Acerca del método de la investigación económica. En el examen de la cuestión del método de la investigación económica y del concepto de abstracción hay que examinar si la observación crítica hecha por Croce a la economía crítica --el que ésta procede a través de "una mezcla continua de deducción teórica y descripción histórica, de nexos lógicos y nexos de hecho" *-- no es precisamente uno de los rasgos característicos de la superioridad de la economía crítica sobre la economía pura, y una de las fuerzas que la hacen más fecunda para el progreso científico. Hay que observar, por lo demás, las manifestaciones de insatisfacción y hastío por parte del mismo Croce ante los procedimientos más corrientes de la economía pura, con sus bizantinismos y su manía escolástica de revestir de pomposo ropaje científico las vulgaridades más triviales del sentido común y las generalidades más vacías.

* Materialismo Storico ad Economia Marxistica, 4ta. ed., pág. 160.
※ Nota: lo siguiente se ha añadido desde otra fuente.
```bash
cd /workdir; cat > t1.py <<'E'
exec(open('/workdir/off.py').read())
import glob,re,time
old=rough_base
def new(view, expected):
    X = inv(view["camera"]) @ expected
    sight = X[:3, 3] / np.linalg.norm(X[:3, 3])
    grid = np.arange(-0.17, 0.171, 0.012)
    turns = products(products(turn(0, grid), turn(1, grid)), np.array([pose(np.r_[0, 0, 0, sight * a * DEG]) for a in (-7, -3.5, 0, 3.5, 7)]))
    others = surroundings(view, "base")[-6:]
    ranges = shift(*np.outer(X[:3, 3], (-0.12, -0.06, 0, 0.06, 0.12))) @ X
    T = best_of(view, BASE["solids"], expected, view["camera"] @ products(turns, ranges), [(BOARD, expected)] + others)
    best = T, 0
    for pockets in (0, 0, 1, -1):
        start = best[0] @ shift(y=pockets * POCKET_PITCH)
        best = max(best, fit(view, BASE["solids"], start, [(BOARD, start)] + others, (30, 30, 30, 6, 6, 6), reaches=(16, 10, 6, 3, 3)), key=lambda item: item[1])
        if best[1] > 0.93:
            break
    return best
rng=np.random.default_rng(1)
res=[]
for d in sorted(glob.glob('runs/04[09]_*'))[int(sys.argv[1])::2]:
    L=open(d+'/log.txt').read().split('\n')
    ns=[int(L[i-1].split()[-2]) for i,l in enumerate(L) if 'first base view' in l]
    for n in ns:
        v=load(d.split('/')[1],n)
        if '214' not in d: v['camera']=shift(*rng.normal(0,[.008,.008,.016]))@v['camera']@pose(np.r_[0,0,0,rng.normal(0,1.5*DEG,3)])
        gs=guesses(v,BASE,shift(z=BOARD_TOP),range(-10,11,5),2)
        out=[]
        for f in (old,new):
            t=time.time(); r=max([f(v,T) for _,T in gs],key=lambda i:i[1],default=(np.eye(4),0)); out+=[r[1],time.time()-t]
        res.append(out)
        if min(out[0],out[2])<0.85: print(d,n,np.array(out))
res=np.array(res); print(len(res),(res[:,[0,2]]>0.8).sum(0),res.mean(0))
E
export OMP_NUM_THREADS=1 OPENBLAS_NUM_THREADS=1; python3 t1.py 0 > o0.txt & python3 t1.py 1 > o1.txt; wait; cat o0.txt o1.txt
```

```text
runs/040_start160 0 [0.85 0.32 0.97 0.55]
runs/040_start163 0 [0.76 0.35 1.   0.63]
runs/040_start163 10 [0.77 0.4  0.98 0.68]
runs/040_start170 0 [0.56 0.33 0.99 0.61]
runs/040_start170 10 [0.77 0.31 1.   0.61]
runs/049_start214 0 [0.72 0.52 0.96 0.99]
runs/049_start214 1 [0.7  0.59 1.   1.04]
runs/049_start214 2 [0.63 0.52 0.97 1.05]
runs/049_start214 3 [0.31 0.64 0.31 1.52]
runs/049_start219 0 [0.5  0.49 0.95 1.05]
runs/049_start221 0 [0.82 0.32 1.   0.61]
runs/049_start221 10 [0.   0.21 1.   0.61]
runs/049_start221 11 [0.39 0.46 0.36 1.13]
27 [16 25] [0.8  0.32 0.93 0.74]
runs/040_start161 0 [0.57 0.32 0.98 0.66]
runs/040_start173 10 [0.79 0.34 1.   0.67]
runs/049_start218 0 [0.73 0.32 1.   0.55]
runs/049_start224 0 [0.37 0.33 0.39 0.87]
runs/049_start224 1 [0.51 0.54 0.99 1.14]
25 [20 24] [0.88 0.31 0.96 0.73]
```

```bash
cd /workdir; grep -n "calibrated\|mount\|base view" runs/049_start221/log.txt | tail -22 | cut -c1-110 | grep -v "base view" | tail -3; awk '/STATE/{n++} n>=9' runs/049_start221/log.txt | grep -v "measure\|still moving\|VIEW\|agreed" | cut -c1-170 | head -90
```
La economía crítica ha buscado una justa proporción entre el método deductivo y el método inductivo, o sea: ha intentado construir hipótesis abstraídas no sobre la base indeterminada de un hombre en general, históricamente indeterminado y que no puede ser reconocido, desde ningún punto de vista, como abstracción hecha a partir de una realidad concreta, sino sobre la realidad de hecho, "descripción histórica", que suministra el presupuesto real para construir hipótesis científicas, o sea, para abstraer el elemento económico, o los aspectos del elemento económico sobre los cuales se quiere llamar la atención y ejercer el examen científico. De ese modo no puede existir el homo oeconomicus genérico, sino que se puede abstraer el tipo de cada uno de los agentes o protagonistas de la actividad económica que se han sucedido en la historia: el capitalista, el trabajador, el esclavo, el dueño de esclavos, el barón feudal, el siervo de la gleba. No es casual que la ciencia económica haya nacido en la edad moderna, cuando la difusión del sistema capitalista ha difundido también un tipo relativamente homogéneo de hombre económico, o sea, ha creado las condiciones reales por las cuales una abstracción científica se hacía relativamente menos arbitraria y menos genéricamente vacía que antes.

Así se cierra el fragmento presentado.